Sunuşun ardından sinevizyon gösterimi yapıldı. Sinevizyonda 25 Kasım’ın tarihçesi, Mirabel Kardeşler’in diktatörlüğe karşı verdiği mücadele ve katledilmeleri; kapitalizmde kadınların yaşadığı sorunlar, yaşamın her yerinde kadınların yaşadığı şiddet; güncel grev ve direnişteki kadın işçilerin tacize, mobbinge ve sömürüye karşı mücadele çağrısı yer aldı.

İEKK adına yapılan konuşmada, pandemi ve kriz ile geçen son iki yılda kadın işçi ve emekçilerin katmerlenen sorunları aktarıldı; tek adam rejiminde artan kadına yönelik şiddet, kadın katliamları, baskı ve gericilik ifade edildi. İstanbul Sözleşmesi’nden çıkılmasından, 6284 sayılı yasadan, ILO’nun 190 sayılı sözleşmesinden bahsedilen konuşmada kadına yönelik şiddeti önlemeye dönük olan yasaların yetersizliği ve olanların da işler olmadığı vurgulandı.
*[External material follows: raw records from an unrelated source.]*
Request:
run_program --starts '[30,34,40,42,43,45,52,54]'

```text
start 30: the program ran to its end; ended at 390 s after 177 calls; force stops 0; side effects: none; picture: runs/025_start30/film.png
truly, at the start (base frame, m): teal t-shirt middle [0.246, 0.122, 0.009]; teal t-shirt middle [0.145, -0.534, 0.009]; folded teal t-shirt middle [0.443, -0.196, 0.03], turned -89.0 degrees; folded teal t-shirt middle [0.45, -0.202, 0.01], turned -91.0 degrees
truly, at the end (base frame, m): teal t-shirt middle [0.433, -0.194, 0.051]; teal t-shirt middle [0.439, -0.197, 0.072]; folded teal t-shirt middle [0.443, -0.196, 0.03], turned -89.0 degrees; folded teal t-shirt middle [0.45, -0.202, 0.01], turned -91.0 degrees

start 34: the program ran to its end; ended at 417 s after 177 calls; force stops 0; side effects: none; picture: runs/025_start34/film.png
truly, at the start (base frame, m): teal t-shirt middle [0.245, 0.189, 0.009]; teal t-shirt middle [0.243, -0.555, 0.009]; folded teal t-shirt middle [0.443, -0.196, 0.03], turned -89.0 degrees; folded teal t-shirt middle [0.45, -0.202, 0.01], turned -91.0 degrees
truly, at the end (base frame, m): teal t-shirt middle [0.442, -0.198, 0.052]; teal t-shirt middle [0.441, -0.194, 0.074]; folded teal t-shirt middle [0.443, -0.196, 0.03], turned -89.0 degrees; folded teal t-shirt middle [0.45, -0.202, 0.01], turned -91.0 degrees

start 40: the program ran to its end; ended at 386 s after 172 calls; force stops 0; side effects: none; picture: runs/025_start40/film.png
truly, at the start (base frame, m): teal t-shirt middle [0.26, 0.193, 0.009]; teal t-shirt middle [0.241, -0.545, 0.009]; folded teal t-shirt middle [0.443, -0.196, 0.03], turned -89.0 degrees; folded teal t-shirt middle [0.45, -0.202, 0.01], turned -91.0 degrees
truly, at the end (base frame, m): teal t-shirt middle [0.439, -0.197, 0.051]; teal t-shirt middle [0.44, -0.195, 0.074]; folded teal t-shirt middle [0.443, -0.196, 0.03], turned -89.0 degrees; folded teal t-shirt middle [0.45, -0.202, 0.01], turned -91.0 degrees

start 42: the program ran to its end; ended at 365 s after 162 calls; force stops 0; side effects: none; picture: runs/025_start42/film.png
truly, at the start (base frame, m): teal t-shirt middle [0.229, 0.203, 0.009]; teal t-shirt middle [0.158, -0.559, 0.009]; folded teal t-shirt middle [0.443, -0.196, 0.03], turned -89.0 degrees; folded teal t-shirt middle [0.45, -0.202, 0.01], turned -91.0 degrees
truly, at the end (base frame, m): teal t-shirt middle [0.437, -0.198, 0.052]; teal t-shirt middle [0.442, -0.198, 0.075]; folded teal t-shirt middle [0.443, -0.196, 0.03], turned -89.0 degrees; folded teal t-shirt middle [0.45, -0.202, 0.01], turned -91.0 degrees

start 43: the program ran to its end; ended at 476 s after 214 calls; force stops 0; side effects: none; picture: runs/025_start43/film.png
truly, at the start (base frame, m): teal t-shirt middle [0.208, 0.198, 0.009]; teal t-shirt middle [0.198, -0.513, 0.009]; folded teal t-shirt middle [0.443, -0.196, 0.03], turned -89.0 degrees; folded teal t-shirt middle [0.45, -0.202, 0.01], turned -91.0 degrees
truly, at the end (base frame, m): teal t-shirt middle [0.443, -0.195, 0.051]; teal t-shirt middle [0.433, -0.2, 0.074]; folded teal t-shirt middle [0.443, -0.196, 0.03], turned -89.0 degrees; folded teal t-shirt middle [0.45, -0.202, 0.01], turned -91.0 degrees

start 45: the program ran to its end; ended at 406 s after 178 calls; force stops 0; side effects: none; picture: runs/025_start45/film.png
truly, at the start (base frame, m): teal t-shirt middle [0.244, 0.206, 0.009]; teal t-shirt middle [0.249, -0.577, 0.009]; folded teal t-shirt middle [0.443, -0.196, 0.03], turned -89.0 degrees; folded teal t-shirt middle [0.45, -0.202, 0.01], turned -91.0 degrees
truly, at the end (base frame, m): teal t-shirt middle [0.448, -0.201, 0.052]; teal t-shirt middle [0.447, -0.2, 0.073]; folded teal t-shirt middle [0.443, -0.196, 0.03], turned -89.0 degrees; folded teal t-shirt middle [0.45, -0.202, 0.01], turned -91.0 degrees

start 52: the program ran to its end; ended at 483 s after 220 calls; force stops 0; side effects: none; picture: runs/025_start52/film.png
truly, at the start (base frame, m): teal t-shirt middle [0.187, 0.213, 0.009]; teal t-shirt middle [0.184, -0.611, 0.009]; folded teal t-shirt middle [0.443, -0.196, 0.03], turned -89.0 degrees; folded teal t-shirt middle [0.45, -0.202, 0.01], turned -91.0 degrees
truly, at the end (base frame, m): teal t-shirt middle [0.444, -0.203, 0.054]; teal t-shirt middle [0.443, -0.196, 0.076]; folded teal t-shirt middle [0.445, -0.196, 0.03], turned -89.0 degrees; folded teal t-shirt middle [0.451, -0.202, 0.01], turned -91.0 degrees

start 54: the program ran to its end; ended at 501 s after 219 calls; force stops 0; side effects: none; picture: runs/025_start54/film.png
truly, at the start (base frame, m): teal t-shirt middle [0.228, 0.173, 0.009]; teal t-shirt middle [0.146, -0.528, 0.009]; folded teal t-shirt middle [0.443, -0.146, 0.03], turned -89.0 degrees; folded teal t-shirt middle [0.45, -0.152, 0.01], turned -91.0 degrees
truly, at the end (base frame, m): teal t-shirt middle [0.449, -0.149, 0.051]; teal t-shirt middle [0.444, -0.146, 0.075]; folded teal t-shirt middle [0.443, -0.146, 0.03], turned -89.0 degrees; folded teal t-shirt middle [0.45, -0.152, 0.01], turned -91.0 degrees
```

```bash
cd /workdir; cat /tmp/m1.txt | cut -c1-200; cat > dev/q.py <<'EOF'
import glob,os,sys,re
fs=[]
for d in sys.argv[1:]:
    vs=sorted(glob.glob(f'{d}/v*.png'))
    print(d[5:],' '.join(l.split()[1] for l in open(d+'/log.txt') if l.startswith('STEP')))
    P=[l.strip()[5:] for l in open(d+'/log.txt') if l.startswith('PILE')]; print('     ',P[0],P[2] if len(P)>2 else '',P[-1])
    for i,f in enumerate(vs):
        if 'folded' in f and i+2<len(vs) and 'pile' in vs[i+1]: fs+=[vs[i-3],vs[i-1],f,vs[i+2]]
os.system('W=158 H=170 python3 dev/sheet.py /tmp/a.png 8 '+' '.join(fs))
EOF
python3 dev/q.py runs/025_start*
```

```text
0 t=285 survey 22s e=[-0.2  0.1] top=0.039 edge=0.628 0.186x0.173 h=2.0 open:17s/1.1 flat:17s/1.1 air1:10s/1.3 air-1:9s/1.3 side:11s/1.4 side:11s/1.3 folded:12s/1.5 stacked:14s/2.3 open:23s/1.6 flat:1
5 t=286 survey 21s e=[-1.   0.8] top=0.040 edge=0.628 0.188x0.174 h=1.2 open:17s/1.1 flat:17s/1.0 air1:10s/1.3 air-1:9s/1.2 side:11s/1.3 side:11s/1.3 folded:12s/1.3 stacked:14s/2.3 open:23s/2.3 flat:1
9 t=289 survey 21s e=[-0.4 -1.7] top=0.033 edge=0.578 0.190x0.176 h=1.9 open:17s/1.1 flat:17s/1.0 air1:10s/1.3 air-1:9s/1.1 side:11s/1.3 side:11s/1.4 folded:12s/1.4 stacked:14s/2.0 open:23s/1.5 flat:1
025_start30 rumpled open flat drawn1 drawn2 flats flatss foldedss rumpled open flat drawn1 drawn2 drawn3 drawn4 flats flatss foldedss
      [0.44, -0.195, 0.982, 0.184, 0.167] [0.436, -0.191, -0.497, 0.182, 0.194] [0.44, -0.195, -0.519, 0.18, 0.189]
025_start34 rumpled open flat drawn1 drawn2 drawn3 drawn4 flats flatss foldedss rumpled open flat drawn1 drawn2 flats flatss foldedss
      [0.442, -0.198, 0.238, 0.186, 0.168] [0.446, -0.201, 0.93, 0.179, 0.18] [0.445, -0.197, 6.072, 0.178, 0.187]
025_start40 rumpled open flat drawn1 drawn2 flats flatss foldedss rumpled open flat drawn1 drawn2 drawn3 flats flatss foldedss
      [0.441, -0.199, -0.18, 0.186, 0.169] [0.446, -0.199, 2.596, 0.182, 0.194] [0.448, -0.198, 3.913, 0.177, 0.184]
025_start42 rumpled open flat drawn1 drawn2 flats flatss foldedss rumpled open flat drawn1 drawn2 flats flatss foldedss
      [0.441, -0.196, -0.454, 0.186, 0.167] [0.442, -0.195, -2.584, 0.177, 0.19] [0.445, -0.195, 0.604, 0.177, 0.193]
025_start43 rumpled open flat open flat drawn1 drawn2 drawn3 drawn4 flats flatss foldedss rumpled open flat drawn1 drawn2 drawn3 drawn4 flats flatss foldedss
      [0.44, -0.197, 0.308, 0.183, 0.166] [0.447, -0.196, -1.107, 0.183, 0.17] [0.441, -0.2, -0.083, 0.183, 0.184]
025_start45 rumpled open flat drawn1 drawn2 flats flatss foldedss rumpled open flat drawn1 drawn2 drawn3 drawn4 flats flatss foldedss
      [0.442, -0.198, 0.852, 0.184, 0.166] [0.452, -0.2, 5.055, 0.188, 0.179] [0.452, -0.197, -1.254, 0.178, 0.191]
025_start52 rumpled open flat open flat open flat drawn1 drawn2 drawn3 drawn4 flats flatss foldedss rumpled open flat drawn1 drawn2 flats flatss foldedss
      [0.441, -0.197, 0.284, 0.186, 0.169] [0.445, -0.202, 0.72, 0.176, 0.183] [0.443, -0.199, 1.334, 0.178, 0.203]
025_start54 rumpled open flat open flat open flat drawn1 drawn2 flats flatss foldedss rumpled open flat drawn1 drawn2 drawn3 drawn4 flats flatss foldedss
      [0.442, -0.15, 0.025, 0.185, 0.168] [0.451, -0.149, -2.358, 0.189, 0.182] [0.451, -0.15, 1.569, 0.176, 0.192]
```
Yasaların, sözleşmelerin uygulanmasını, hakların genişlemesini, önleyici tedbirlerin alınmasını sağlayacak olanın örgütlü mücadele olduğu belirtildi. Alba’da, Sinbo’ya, Adkotürk’te tacize karşı verilen mücadeleden bahsedilen konuşmada; kadınların son yıllarda süreklileşen eylemlerinden deneyimler çıkartma ve “Hayatlarımızdan, haklarımızdan, geleceğimizden vazgeçmiyoruz” şiarıyla örgütlü gücü büyütme çağrısı yapıldı.

Etkinlik programı şiir ve müzik dinletisi ile sona erdi. Verilen aranın ardından söyleşi gerçekleştirildi. Söyleşide güncel sorunlardan; yoksulluk, kadın katliamları, kadının ikincil cins olarak görülmesi, iktidarın kadına yönelik politikaları üzerine örnekler verildi. Direniş ve eylemleri görünür kılma, toplumun farklı kesimlerinin eylemlerinin birleşik bir hatta yürüyebilmesi, kadın hareketinin düzen karşıtı bir eksene sahip olması gerektiği, kadın ve erkek ortak mücadele, sermaye iktidarının devrilmesiyle eşit ve özgür bir toplum kurma üzerine vurgular yapıldı.